The cause of my switch? WinAVR is 3 years out of date and doesn't support the ATtiny84A of which I just bought 3 to test my ATtiny24/44/84 target board. In frustration I built the entire AVR toolchain from scratch on Mint following Lady Ada's tutorial.

My first pain was the awful, too-twitchy mouse. Got that fixed with some xinput/xset magic.

Losing Picasa sucks. Either digiKam will have to do or it's Picasa in Wine (as Google originally shipped it for Linux). I wished I could see what pictures I've uploaded to Picasaweb.

LTSpice works great in Wine. Eagle is fast but with a niggling key binding issue.

Chrome, GIMP, no problem.  I want Notepad++ back.
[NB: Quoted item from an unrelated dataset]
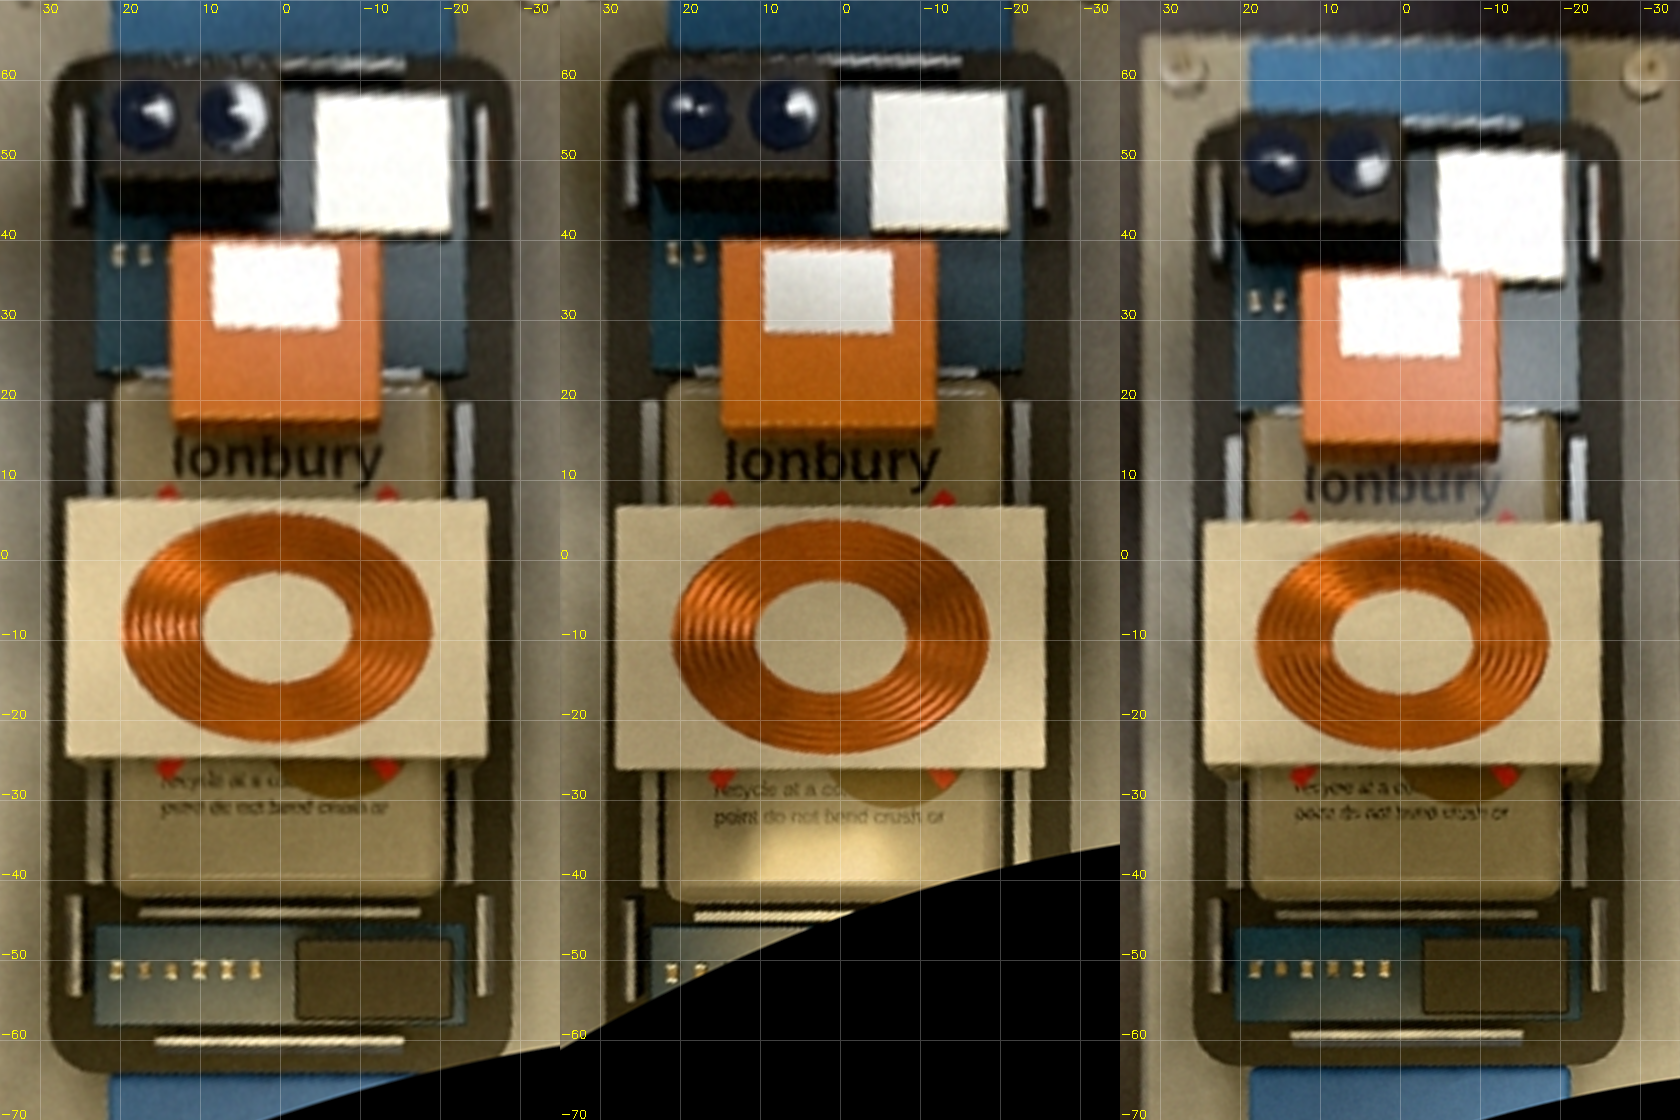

I'd just fallen in love with TortoiseSVN... thankfully, RabbitVCS works very similarly. Although Mint/Nemo isn't officially supported, it works a-ok with a little trickery.

Probably my biggest regret/pain is having just paid for Carbonite. That was the one thing holding me back from Linux and the one thing tempting me to go back to Windows. I hate to waste that money.

3 comments:

  1. I was 100% linux from 1994-1999, but grew tired of having to do so much system administration, library management and upgrade-due-to-bugs. I much prefer getting things done as opposed to having to rebuild libjpeg so I can get the Python Imaging Library installed.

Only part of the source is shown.